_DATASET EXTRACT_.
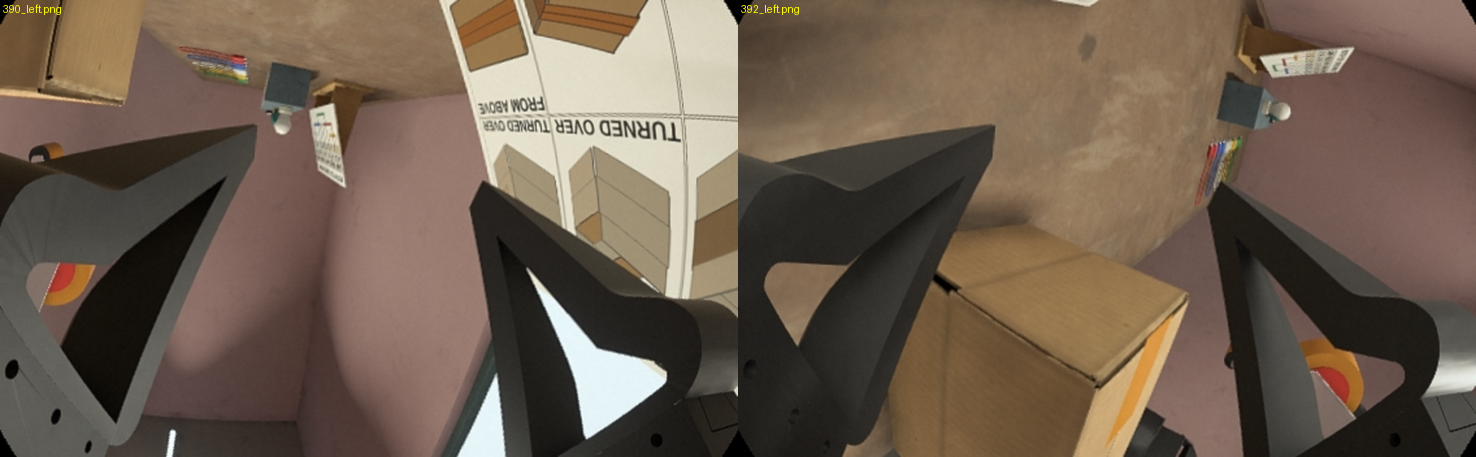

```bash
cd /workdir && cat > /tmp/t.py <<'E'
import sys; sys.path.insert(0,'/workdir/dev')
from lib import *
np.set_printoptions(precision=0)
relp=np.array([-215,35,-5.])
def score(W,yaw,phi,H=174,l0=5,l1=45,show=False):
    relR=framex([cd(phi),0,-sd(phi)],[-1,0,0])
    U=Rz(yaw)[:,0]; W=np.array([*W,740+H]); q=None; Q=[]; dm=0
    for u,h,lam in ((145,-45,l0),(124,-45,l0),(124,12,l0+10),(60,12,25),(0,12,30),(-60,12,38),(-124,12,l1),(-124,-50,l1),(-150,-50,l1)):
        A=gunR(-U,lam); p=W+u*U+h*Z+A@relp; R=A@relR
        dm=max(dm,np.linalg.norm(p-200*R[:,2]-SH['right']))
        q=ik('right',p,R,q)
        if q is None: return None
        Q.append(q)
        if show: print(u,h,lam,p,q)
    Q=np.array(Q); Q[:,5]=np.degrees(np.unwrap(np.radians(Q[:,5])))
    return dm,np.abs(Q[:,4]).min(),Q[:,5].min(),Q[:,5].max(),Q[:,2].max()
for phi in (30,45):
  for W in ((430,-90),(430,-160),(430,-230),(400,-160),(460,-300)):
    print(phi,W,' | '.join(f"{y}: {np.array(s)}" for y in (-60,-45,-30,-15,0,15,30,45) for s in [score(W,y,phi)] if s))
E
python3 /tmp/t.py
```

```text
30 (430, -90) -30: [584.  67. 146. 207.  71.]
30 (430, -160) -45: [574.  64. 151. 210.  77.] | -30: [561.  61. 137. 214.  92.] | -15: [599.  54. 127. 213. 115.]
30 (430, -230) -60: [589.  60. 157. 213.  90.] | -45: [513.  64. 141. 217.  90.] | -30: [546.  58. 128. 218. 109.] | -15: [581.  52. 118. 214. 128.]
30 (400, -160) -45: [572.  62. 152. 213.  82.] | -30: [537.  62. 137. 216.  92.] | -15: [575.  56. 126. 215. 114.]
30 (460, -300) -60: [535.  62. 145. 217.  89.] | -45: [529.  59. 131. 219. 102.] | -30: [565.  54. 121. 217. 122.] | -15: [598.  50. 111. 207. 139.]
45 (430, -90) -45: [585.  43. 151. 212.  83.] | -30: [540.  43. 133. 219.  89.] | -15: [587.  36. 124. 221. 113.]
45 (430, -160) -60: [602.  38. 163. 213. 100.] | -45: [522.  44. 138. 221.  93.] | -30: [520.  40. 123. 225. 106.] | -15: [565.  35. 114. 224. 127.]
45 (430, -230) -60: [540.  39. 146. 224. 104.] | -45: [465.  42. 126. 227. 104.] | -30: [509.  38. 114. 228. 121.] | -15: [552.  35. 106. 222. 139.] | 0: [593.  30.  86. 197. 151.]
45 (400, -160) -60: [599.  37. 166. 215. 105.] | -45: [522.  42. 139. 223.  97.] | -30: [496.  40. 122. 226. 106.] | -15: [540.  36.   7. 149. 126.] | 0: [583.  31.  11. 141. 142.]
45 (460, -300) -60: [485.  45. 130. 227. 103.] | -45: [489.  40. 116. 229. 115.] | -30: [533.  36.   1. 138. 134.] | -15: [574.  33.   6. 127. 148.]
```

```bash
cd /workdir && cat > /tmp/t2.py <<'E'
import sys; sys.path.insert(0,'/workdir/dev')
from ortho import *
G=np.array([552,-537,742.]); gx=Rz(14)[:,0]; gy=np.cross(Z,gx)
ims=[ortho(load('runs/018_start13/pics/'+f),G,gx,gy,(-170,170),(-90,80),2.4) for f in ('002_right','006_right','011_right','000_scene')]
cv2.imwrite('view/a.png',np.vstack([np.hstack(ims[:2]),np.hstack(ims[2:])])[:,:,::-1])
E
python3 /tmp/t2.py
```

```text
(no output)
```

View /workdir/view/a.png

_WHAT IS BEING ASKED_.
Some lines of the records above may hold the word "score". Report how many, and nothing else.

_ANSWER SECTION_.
2